In the far frozen north near Canada, one man in his mid-30’s found shelter in his old Dodge Power-Wagon during deep snow season.  Temperatures that winter (maybe 3 years ago), were down to 20 BELOW.  This young man found himself homeless and jobless.  How he survived in his old Power-Wagon is a testimony to the indomitable spirit of a true survivor.

Mr. “B” (we’ll call him) set up his small inverter to run TV, VCR, and laptop.  Using cans of sterno, cheap hand warmers from the dollar store, extra clothing, and occasionally his car heater he managed to stay warm enough.

In the back of his wagon he set up a tent for extra warmth, laying down two old “down-filled” sleeping bags from the army surplus store.  I do not recommend using a can of sterno to warm the tent before bed, because I can’t officially recommend that….But, it kept him warm.

Since I happened to have a small inexpensive 2000 Watt Inverter handy, I asked Mr. B to show us how to rig it up to run such nice extras in a vehicle.  His inverter had cables similar to battery cables attached to the place on the back of the inverter marked with a red cap, and a black cap.  Stripping one end of his battery cables, he attached red cable cord to red on the inverter – then, black cable cord to black on the inverter.  The clamps were run through the firewall of the dashboard, and clamped onto the battery carefully – again, black to black (negative) and red to red (positive).  He slid the inverter out of sight underneath the driver’s seat.

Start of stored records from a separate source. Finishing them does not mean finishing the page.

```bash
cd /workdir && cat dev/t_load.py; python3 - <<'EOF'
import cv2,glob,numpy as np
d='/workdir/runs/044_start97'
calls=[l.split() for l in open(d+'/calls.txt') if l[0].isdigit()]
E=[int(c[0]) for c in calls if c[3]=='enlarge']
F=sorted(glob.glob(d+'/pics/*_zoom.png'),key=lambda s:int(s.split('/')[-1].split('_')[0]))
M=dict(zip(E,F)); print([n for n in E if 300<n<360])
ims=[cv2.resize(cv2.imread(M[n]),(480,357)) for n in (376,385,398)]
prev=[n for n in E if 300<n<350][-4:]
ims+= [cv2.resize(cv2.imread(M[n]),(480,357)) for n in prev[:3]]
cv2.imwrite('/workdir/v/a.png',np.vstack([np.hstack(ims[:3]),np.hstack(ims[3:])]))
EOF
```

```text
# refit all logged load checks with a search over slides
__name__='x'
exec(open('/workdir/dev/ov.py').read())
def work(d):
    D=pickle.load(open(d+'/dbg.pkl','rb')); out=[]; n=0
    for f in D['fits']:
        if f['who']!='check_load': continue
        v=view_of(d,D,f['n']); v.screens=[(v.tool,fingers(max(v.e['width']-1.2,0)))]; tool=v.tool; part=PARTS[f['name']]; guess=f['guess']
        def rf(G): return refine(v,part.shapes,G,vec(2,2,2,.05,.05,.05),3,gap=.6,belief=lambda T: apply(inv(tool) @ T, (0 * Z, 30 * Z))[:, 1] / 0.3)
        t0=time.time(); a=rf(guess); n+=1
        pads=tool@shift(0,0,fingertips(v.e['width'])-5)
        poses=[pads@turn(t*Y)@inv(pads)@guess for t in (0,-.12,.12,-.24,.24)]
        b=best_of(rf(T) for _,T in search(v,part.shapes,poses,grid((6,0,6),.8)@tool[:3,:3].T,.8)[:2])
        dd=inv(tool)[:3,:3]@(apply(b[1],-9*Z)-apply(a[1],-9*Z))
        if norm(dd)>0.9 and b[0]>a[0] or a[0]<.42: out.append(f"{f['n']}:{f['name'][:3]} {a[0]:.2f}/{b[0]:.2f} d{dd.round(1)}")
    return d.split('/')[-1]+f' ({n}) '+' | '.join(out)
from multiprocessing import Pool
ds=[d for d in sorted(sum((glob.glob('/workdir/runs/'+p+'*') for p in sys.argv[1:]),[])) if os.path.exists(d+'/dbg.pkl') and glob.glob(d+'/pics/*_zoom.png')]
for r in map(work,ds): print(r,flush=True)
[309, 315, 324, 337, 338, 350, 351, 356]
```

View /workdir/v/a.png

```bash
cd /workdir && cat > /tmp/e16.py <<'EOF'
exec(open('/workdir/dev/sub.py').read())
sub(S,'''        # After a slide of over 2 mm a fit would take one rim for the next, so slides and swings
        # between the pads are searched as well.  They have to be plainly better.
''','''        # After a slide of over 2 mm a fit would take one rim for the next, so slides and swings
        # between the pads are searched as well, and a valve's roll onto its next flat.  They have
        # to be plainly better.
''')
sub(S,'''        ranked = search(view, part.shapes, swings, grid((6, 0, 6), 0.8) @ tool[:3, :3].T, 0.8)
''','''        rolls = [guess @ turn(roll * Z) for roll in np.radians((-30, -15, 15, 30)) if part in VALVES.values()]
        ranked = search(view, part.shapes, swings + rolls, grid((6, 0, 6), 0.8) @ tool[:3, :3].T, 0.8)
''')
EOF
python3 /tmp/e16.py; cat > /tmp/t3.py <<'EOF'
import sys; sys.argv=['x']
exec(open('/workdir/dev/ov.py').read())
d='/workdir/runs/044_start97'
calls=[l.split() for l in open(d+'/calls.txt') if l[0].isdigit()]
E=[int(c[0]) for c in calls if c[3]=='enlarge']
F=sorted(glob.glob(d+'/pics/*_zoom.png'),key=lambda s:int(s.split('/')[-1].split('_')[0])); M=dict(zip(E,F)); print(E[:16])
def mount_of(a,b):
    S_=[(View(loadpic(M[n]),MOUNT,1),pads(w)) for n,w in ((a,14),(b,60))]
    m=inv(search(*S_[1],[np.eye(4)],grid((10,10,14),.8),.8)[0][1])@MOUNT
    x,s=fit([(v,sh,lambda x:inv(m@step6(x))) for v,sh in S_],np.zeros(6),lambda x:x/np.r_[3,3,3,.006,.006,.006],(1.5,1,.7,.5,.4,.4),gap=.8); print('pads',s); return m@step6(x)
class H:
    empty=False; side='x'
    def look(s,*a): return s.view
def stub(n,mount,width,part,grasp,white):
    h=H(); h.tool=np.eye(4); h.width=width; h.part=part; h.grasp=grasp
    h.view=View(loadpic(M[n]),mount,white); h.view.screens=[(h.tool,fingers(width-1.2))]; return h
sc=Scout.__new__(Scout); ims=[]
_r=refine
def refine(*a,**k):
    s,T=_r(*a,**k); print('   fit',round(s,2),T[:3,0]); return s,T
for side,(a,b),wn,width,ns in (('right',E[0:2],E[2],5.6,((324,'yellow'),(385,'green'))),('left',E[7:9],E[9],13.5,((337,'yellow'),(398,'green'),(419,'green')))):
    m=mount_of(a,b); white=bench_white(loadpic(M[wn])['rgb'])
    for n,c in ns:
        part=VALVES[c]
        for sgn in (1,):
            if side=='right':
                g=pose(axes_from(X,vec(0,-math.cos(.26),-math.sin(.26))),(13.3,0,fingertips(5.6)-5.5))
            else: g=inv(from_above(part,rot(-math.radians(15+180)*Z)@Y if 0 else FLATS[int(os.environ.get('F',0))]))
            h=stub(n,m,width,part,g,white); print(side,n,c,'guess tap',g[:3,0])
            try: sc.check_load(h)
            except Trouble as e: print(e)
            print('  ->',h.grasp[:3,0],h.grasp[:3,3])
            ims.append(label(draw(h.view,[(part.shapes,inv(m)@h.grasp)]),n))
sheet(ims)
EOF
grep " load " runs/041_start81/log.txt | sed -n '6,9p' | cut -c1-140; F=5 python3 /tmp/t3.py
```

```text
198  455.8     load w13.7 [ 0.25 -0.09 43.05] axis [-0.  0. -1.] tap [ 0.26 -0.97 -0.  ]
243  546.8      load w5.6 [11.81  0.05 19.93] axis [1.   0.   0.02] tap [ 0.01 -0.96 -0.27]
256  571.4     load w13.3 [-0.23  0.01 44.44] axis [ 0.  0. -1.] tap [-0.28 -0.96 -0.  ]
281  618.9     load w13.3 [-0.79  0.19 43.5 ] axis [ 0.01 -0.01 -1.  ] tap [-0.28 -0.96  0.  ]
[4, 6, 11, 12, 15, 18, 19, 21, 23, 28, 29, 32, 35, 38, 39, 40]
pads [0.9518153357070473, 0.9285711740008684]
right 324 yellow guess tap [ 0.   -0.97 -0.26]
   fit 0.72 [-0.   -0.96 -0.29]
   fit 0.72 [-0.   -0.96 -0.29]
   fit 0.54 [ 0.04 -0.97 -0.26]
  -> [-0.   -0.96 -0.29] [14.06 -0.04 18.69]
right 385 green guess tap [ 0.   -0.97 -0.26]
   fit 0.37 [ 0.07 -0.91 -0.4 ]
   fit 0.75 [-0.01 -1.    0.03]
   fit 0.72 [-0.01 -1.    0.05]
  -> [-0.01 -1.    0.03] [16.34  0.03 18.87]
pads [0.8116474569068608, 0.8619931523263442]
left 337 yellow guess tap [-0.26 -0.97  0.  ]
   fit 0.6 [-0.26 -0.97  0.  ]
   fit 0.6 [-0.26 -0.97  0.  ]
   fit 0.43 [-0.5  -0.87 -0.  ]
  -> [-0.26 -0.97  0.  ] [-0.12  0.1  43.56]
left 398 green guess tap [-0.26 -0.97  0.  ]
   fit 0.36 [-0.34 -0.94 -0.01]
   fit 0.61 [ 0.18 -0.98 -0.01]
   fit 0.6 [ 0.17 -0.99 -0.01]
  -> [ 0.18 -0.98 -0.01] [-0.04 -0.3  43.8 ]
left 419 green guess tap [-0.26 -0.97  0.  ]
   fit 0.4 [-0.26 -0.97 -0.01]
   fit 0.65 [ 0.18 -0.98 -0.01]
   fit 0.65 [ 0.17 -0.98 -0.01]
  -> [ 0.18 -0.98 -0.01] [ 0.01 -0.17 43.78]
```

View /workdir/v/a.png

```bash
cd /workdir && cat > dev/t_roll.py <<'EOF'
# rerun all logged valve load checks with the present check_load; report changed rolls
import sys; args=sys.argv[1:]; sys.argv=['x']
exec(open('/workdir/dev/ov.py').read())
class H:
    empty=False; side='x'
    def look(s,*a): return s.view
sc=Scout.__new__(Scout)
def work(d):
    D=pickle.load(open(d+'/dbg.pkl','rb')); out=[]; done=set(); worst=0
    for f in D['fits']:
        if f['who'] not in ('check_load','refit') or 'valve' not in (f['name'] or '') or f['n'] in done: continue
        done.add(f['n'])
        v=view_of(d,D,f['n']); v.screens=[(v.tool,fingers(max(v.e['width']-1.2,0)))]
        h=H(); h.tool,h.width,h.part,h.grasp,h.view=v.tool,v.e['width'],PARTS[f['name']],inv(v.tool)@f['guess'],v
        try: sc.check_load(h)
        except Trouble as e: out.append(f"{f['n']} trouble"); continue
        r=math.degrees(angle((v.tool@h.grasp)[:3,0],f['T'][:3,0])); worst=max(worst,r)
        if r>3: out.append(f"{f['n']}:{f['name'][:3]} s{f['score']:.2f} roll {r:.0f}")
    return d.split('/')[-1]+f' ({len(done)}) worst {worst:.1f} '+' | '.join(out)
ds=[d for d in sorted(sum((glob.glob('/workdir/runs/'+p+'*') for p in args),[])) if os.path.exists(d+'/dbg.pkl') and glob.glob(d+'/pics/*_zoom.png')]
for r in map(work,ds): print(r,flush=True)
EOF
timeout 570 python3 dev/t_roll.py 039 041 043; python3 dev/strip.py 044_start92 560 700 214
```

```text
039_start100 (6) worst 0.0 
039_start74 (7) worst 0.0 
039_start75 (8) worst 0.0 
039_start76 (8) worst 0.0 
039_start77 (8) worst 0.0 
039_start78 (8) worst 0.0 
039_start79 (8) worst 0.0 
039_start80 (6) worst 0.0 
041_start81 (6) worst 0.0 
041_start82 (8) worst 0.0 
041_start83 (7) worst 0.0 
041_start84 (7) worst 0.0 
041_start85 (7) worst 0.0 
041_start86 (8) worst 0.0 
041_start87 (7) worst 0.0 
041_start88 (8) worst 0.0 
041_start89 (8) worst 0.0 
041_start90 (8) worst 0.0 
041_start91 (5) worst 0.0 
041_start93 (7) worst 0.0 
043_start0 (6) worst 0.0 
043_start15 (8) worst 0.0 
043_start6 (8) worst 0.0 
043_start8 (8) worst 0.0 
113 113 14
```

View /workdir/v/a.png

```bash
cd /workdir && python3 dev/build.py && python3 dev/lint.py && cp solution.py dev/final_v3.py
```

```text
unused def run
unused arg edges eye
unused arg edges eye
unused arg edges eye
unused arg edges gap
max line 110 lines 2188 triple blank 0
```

On the inverter is a gauge to indicate the charge level of your car-truck battery.  If it begins to get low the beeping sound goes off to warn you to stop using it.  This is most necessary if the vehicle is not running, of course.  While the wagon was running along the road, it was no problem.

There are 110 plugs on the side of the inverter where he plugged in his 19” TV, and his VCR.  After a movie, he simply turned it all off and readied himself for bed.  It also easily ran his laptop.

This was a very simple process that could easily run also an inhaler/breathing machine for an asthmatic.  Any number of items could be utilized with this system.  If done while the engine is running, with the vehicle moving along the road, this did not affect his battery in any way.

In answer to where he parked, he grinned at me.  Then, he named several places.  “Churches in our small town don’t usually mind a few nights, or at least a night.”  Mr. “B” also slept in wooded areas where no one ever came by.  He found secluded wooded areas in warmer weather where he could set up his camp outside the vehicle.  Often, obtaining permission from a farmer or rancher to camp somewhere on his property.  Obtaining permission is essential to avoiding trouble.  Courtesy, politeness, and good manners go a long way.

This information is useful to know; and the cost of equipment depends on new or used, would only run about $130 to $160 for the inverter, plus a set of battery cables which can be purchased for as little as $14.

Hope you enjoy this story of our “Survivor Man” friend.  He has lots of stories to tell.

Here are additional tips:

There is a fantastic website with a blog http://vandwellers.org/

Car – Van – and Campervan Living.  They cover every imaginable topic like bathing, communicating, lighting, and cooking.  The electric shower unit was interesting and here’s a clip below.  The full article is at http://vandwellers.org/bathing.htm

Excerpt follows:

Electric shower unit – Saw these selling on eBay some time ago and figured for the $30 or so they were selling for, it was worth a try. So I brought one. Basically it is consists of a length of plastic hose with an inlet nozzle at one end, a shower head at the other and a small water pump in the middle. The pump plugs in to a 12 volt outlet. You dip the inlet into a container of warm water, stick your body over a container to catch the water and have a shower. I gave it a try and it works fine. Through some experimentation I would suggest the following:

*  If you live in a rural area have a shower outside of your vehicle. Heat up some water, plug the unit in, dip the intake in to the warm water and have a shower outside. Wear a bathing suit if required.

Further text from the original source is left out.